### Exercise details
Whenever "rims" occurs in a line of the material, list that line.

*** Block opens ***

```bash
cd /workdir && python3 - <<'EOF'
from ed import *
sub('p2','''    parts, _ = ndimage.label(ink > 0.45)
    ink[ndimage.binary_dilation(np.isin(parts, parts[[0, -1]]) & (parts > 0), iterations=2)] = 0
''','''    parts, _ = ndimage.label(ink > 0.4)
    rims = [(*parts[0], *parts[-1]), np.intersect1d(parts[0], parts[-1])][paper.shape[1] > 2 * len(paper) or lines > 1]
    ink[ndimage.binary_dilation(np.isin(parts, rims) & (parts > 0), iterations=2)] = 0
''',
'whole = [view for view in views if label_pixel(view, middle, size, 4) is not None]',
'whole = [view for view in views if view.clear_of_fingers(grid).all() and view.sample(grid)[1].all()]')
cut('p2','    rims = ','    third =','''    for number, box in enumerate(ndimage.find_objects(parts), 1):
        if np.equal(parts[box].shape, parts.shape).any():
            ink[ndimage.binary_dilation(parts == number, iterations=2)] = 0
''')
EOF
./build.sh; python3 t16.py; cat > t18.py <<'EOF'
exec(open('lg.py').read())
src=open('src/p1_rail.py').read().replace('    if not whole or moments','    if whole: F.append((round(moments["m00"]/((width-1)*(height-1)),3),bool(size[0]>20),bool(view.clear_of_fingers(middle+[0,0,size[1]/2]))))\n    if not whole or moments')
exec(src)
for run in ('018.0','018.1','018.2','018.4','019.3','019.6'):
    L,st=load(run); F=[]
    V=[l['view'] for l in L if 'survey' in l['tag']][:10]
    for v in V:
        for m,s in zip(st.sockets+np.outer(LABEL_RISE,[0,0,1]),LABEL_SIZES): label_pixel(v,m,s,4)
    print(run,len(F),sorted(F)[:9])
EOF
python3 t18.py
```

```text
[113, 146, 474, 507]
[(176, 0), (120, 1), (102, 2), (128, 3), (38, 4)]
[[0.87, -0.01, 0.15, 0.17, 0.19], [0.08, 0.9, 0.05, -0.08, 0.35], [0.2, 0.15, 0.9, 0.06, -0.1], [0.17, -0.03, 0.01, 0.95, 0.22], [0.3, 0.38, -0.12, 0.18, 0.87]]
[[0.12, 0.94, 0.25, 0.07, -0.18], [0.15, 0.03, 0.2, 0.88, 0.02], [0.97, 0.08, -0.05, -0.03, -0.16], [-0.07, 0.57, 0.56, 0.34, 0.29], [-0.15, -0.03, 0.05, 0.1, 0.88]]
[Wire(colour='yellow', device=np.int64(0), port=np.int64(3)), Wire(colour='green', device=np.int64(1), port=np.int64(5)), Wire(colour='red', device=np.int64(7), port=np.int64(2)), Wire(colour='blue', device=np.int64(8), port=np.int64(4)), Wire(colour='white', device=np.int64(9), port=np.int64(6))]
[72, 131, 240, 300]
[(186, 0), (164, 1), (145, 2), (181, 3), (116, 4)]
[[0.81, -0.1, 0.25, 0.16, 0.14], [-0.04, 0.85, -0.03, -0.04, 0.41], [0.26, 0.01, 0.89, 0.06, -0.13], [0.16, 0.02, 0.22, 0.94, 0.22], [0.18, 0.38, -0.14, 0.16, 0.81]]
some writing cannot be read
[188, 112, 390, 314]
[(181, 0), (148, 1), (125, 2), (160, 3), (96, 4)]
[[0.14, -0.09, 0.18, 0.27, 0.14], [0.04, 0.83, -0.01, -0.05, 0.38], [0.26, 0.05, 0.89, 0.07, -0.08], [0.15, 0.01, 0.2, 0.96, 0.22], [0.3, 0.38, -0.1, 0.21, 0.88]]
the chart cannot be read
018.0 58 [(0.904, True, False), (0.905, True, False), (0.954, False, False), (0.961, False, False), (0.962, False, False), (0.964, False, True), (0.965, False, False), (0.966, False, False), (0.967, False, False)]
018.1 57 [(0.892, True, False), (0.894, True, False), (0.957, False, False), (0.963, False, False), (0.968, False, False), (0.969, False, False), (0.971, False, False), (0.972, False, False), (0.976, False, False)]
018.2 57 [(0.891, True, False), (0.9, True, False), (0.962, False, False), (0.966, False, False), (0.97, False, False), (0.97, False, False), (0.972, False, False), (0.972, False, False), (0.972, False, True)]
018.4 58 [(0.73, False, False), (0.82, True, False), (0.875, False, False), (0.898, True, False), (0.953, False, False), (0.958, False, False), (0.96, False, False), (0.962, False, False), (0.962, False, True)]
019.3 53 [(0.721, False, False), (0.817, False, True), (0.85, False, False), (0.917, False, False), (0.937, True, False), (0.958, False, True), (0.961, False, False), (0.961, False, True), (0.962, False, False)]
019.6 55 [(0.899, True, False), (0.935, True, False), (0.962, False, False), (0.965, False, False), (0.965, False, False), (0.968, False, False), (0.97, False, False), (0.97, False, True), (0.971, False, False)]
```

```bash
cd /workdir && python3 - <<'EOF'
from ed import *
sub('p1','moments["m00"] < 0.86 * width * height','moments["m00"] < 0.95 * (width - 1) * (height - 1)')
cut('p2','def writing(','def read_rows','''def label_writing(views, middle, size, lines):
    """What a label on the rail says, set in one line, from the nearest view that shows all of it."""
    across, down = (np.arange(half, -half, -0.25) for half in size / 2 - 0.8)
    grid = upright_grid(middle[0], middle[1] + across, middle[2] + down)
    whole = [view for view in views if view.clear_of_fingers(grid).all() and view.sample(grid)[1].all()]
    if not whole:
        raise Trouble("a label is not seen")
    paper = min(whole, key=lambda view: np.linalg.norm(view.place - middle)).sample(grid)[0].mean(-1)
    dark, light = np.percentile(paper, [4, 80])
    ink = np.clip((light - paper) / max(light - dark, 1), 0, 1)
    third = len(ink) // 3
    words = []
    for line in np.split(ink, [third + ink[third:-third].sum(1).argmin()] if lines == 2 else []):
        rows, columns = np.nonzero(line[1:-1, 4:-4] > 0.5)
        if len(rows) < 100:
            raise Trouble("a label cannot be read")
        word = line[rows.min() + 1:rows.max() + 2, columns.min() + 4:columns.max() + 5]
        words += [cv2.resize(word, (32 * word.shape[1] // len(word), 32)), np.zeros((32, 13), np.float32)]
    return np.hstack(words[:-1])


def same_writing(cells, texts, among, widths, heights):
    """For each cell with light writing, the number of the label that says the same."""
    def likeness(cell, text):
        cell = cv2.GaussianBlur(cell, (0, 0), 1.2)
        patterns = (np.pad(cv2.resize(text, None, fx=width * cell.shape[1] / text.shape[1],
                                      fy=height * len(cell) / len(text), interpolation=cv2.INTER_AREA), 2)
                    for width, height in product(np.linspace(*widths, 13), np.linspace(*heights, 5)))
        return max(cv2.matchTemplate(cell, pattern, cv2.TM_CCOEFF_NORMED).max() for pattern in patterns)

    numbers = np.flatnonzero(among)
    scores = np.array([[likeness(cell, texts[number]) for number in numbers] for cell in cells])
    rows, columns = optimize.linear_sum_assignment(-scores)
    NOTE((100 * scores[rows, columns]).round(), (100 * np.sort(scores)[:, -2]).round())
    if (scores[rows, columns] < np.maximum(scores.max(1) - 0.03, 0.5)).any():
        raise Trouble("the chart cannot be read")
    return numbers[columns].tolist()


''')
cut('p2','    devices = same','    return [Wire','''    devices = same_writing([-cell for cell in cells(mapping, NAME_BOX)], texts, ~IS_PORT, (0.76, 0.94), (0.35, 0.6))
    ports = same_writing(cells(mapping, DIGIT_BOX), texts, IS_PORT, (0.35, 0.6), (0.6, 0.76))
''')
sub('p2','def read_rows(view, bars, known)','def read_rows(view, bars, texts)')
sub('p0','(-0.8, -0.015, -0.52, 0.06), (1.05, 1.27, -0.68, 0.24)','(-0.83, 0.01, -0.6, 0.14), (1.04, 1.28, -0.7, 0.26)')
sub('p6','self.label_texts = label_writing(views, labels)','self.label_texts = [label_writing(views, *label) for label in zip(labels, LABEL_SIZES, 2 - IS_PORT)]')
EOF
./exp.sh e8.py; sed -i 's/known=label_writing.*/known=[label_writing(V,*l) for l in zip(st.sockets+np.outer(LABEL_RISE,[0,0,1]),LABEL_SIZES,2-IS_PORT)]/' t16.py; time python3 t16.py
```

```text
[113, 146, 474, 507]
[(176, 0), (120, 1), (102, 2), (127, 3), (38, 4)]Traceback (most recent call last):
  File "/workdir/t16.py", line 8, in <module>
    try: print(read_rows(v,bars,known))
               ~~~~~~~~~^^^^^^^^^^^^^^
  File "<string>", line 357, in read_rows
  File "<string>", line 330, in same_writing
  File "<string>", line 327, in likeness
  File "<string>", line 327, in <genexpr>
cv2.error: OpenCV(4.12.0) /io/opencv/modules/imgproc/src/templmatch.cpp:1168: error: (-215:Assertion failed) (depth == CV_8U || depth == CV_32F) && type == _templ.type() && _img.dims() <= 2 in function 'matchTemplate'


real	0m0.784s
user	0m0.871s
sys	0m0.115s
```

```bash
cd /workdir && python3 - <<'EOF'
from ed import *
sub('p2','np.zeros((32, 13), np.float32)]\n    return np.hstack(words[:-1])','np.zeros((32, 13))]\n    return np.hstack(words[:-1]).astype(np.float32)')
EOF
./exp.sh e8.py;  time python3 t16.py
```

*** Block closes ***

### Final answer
    rims = [(*parts[0], *parts[-1]), np.intersect1d(parts[0], parts[-1])][paper.shape[1] > 2 * len(paper) or lines > 1]
    ink[ndimage.binary_dilation(np.isin(parts, rims) & (parts > 0), iterations=2)] = 0
cut('p2','    rims = ','    third =','''    for number, box in enumerate(ndimage.find_objects(parts), 1):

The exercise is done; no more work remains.